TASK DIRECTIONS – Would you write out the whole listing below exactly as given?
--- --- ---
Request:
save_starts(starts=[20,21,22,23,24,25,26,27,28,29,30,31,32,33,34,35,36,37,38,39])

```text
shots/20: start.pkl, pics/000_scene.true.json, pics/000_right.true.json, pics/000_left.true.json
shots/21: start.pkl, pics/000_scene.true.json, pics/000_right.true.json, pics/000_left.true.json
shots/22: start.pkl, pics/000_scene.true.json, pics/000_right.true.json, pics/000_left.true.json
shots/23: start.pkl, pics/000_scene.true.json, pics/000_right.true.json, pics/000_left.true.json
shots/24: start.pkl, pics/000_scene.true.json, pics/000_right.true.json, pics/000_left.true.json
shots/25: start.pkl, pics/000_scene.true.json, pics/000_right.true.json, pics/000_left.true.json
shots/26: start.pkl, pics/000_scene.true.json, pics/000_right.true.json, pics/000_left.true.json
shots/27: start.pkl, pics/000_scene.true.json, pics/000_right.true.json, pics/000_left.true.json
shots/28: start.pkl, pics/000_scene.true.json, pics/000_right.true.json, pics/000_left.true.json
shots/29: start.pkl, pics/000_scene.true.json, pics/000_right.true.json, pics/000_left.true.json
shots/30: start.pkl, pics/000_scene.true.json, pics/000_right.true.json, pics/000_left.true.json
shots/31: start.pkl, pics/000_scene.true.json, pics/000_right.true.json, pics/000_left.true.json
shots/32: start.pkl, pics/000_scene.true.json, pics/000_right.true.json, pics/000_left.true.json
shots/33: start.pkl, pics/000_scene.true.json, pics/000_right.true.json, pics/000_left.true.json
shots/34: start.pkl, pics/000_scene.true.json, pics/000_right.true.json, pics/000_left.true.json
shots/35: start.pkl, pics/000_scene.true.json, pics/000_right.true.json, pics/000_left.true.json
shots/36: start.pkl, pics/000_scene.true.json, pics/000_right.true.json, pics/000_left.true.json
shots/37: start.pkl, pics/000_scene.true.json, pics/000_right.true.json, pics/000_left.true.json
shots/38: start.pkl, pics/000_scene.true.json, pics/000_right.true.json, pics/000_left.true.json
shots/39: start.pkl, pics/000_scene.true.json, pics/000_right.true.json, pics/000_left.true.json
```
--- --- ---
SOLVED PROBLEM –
Request:
save_starts(starts=[20,21,22,23,24,25,26,27,28,29,30,31,32,33,34,35,36,37,38,39])

```text
shots/20: start.pkl, pics/000_scene.true.json, pics/000_right.true.json, pics/000_left.true.json
shots/21: start.pkl, pics/000_scene.true.json, pics/000_right.true.json, pics/000_left.true.json
shots/22: start.pkl, pics/000_scene.true.json, pics/000_right.true.json, pics/000_left.true.json
shots/23: start.pkl, pics/000_scene.true.json, pics/000_right.true.json, pics/000_left.true.json
shots/24: start.pkl, pics/000_scene.true.json, pics/000_right.true.json, pics/000_left.true.json
shots/25: start.pkl, pics/000_scene.true.json, pics/000_right.true.json, pics/000_left.true.json
shots/26: start.pkl, pics/000_scene.true.json, pics/000_right.true.json, pics/000_left.true.json
shots/27: start.pkl, pics/000_scene.true.json, pics/000_right.true.json, pics/000_left.true.json
shots/28: start.pkl, pics/000_scene.true.json, pics/000_right.true.json, pics/000_left.true.json
shots/29: start.pkl, pics/000_scene.true.json, pics/000_right.true.json, pics/000_left.true.json
shots/30: start.pkl, pics/000_scene.true.json, pics/000_right.true.json, pics/000_left.true.json
shots/31: start.pkl, pics/000_scene.true.json, pics/000_right.true.json, pics/000_left.true.json
shots/32: start.pkl, pics/000_scene.true.json, pics/000_right.true.json, pics/000_left.true.json
shots/33: start.pkl, pics/000_scene.true.json, pics/000_right.true.json, pics/000_left.true.json
shots/34: start.pkl, pics/000_scene.true.json, pics/000_right.true.json, pics/000_left.true.json
shots/35: start.pkl, pics/000_scene.true.json, pics/000_right.true.json, pics/000_left.true.json
shots/36: start.pkl, pics/000_scene.true.json, pics/000_right.true.json, pics/000_left.true.json
shots/37: start.pkl, pics/000_scene.true.json, pics/000_right.true.json, pics/000_left.true.json
shots/38: start.pkl, pics/000_scene.true.json, pics/000_right.true.json, pics/000_left.true.json
shots/39: start.pkl, pics/000_scene.true.json, pics/000_right.true.json, pics/000_left.true.json
```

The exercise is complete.